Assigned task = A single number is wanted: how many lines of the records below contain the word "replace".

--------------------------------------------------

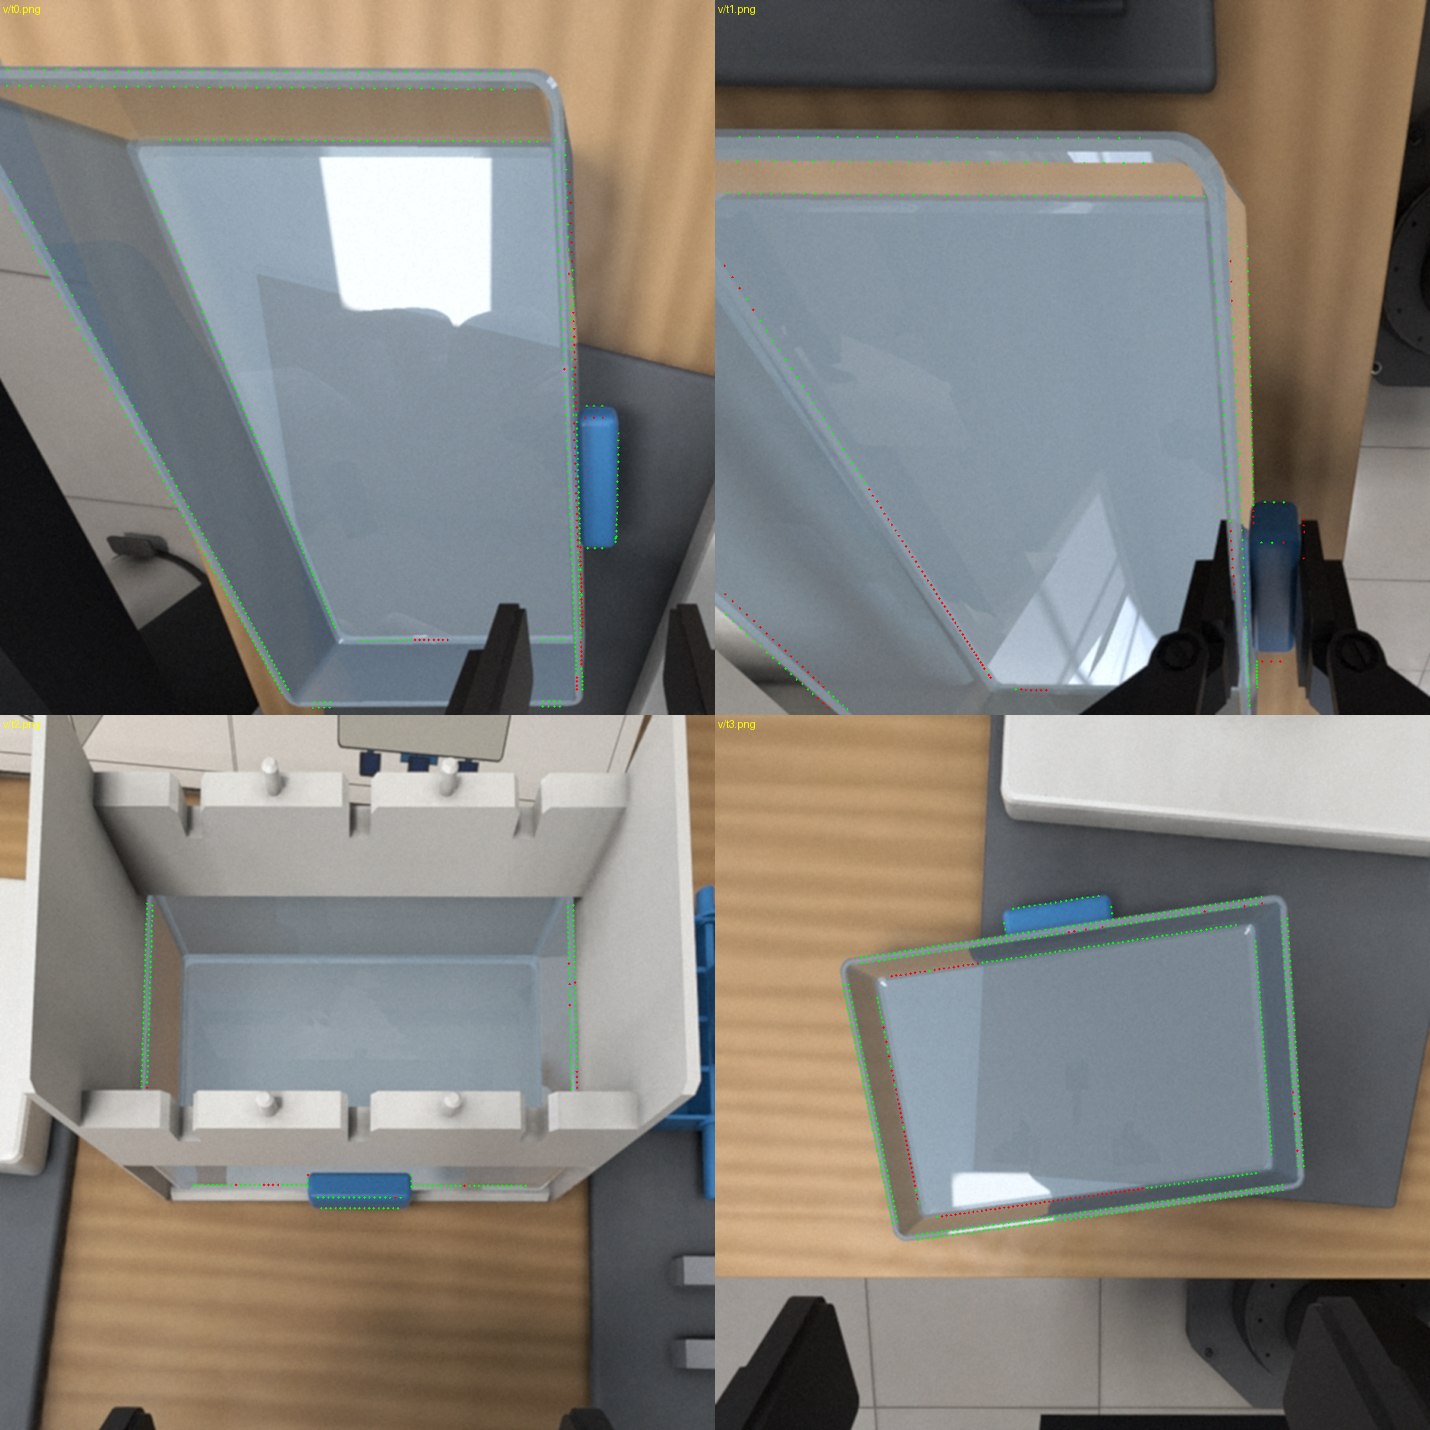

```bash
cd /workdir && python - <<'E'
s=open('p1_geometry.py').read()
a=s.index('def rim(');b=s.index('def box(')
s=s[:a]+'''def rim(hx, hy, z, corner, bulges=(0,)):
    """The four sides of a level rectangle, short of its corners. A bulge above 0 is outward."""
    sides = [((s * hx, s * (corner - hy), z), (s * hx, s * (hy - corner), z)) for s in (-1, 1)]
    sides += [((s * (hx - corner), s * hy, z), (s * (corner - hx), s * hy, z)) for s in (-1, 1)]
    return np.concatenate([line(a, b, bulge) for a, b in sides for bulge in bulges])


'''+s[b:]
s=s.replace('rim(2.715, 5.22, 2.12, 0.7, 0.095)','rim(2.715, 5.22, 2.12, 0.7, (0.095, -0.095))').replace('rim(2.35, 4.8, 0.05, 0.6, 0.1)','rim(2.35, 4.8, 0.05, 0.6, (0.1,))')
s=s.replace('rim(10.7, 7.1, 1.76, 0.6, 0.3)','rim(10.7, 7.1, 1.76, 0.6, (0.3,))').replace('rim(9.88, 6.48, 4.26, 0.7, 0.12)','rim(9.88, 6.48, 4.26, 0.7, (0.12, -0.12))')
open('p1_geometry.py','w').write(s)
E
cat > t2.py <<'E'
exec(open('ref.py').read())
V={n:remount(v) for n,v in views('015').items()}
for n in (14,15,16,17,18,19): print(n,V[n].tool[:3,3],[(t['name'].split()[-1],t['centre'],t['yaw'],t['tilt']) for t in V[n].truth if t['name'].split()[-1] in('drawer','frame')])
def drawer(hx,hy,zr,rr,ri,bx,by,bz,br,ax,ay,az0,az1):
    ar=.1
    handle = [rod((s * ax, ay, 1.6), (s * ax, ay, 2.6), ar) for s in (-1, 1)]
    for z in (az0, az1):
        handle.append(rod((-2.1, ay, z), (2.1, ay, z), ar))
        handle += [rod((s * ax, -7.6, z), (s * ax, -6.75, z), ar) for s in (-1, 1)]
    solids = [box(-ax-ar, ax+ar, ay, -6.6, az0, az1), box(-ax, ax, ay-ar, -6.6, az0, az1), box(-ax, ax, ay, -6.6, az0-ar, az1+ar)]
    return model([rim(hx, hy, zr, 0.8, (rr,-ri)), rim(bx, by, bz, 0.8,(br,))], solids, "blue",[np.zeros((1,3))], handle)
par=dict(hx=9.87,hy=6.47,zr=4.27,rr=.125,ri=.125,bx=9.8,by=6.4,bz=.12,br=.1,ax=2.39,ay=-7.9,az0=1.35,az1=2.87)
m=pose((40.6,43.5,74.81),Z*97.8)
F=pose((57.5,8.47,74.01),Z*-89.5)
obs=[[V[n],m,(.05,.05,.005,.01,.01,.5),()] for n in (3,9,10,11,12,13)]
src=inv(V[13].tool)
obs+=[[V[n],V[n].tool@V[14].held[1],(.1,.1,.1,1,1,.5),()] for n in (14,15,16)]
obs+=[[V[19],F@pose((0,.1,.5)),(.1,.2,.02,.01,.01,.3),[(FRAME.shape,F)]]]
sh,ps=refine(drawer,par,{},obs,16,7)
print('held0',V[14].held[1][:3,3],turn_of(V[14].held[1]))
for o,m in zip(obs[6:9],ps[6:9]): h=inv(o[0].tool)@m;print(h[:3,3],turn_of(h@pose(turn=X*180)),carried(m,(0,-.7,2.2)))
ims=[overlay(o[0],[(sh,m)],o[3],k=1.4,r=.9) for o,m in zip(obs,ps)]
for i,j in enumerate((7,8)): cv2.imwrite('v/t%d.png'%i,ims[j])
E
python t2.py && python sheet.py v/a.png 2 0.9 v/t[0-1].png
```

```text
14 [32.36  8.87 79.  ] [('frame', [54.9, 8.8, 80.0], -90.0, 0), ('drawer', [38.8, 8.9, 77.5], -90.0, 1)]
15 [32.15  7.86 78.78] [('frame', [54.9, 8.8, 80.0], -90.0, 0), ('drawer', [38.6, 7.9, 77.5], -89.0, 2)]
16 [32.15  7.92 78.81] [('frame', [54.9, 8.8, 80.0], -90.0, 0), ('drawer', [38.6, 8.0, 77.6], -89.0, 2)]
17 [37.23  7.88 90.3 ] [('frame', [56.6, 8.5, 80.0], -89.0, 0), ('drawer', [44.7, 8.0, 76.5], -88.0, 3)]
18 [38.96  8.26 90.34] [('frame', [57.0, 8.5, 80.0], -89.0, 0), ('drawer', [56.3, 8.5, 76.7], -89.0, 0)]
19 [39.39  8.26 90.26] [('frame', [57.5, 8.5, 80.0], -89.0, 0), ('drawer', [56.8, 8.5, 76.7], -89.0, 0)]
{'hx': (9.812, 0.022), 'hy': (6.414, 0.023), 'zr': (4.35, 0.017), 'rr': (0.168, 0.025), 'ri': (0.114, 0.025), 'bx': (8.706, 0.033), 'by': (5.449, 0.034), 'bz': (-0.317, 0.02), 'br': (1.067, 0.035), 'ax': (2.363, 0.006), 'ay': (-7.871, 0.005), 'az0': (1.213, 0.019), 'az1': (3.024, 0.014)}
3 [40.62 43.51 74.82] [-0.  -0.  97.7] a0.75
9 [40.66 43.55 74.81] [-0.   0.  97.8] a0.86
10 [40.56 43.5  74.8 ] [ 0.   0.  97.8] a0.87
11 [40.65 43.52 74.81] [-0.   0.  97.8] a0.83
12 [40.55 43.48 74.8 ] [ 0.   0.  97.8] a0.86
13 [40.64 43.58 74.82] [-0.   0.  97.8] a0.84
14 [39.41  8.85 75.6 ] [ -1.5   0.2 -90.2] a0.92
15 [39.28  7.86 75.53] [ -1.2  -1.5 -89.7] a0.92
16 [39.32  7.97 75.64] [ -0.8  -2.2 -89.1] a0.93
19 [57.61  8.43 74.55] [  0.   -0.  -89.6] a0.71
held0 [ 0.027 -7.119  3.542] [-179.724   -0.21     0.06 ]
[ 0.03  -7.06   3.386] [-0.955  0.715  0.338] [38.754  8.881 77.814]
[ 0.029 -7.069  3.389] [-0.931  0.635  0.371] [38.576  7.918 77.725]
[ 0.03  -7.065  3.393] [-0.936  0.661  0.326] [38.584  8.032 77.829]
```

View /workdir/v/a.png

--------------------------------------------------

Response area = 2